The 10 best movies about prison feature a wide variety of concentrations. Some are deep character studies about the fragile nature of man’s sanity under incarceration. Others chronicle real life rescue and escape attempts. Still others show the friendships that emerge between players in the prison system and how lives are changed for the better.
- “Papillon” (1973) A movie about prison starring Steve McQueen, this time he plays the title character Papillon, a French convict wrongly jailed for murder. He forges a friendship with a fellow prisoner and together they plot their escape from the backbreaking hell of Devil’s Island.
- “Escape from Alcatraz” (1979) Clint Eastwood stars as Frank Morris, the real-life brains behind the infamous 1962 Alcatraz escape. Alcatraz is portrayed in all its realism here, and the details of the clever escape attempt are awesome and gripping.
- “Rescue Dawn” (2007) Based on the true story of Dieter Dengler, a Navy fighter pilot in the Vietnam War who was shot down and captured by Laotian guerillas. Christian Bale plays Dengler and chronicles his fight for survival while becoming the only American POW to escape a POW camp during the Vietnam War.

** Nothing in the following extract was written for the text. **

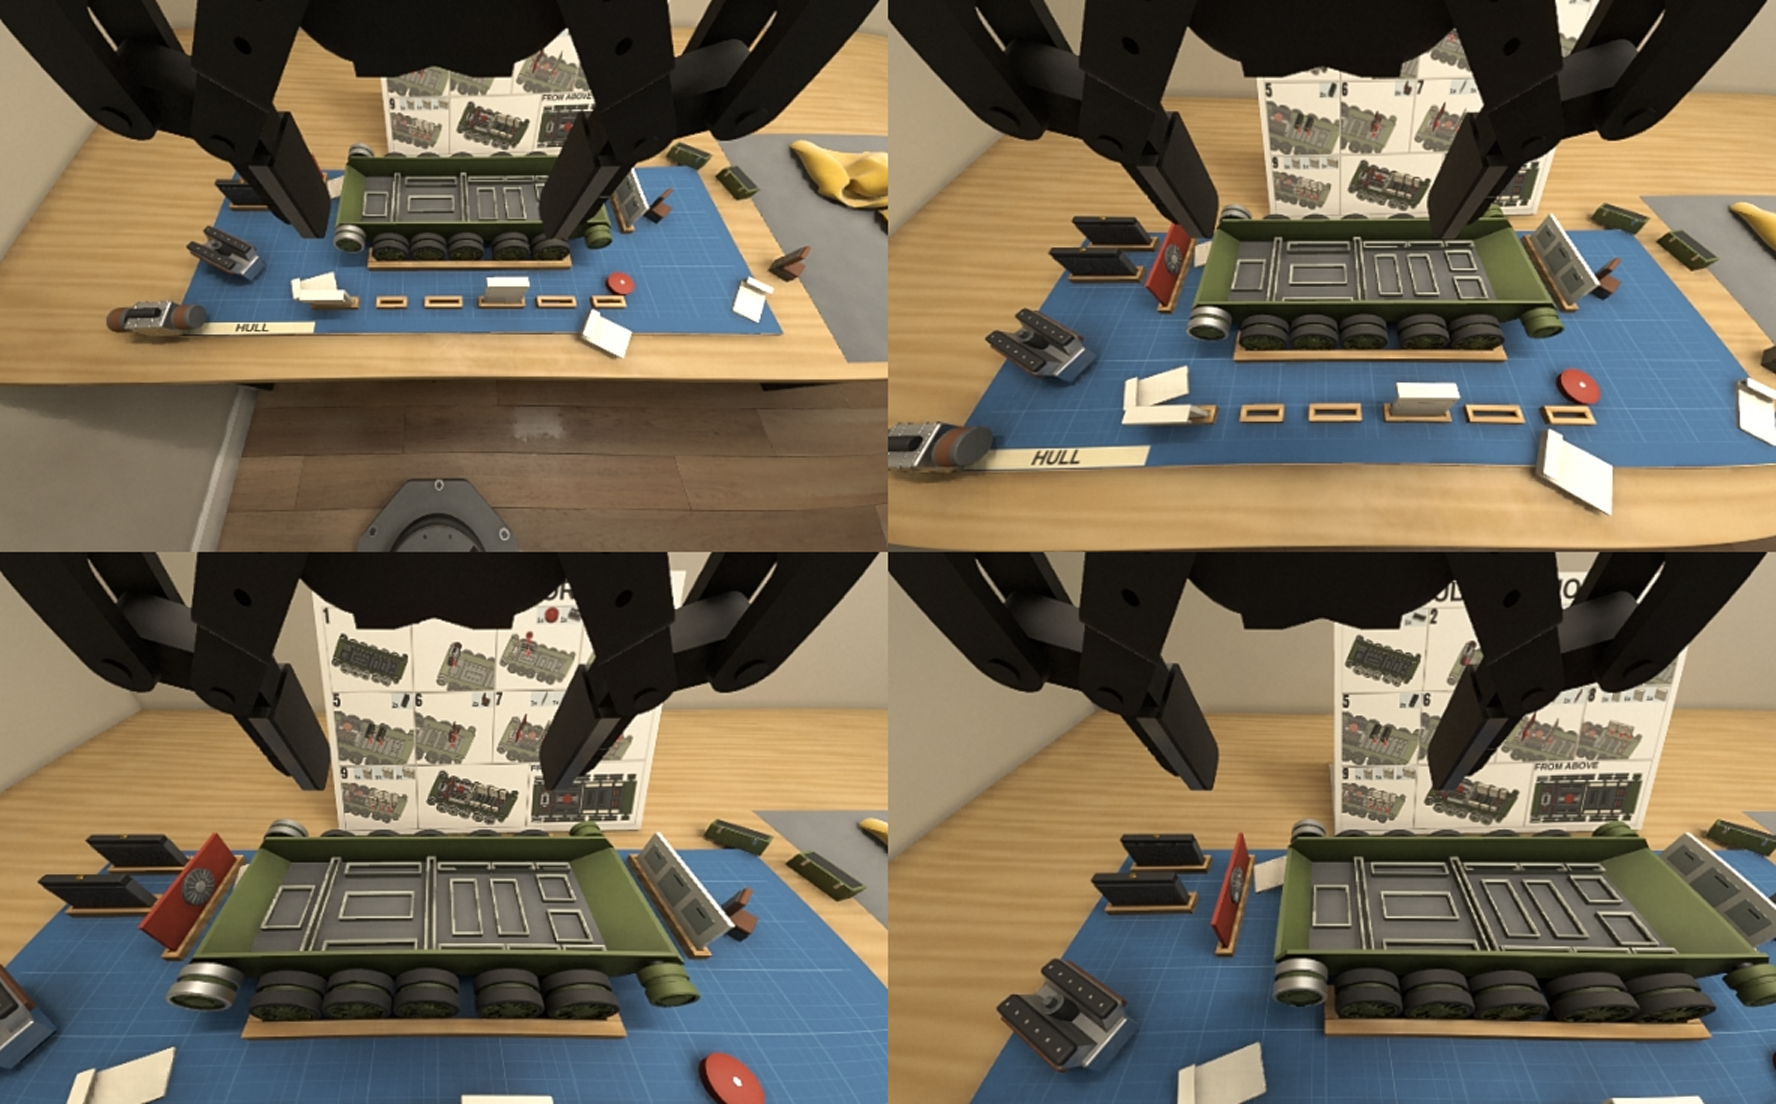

- “The Great Escape” (1963) One of the best movies about prison and one of the finest World War II flicks as well, “The Great Escape” is about a group of American and British POWs interred in a Nazi concentration camp. They hatch an ingenious escape plan right under the Nazis’ noses that has thrilled audiences for decades.
- “The Green Mile” (1999) Paul Edgecomb is a corrections officer who oversees Death Row at Cold Mountain Penitentiary. There he meets a very unique prisoner by the name of John Coffey who has the power to heal sickness and disease. Edgecomb becomes convinced that Coffey is innocent of the charges against him, and experiences a crisis of faith as he struggles with whether or not to execute him. When it comes to the best movies about prison, “The Green Mile” is hands down the most touching and inspiring.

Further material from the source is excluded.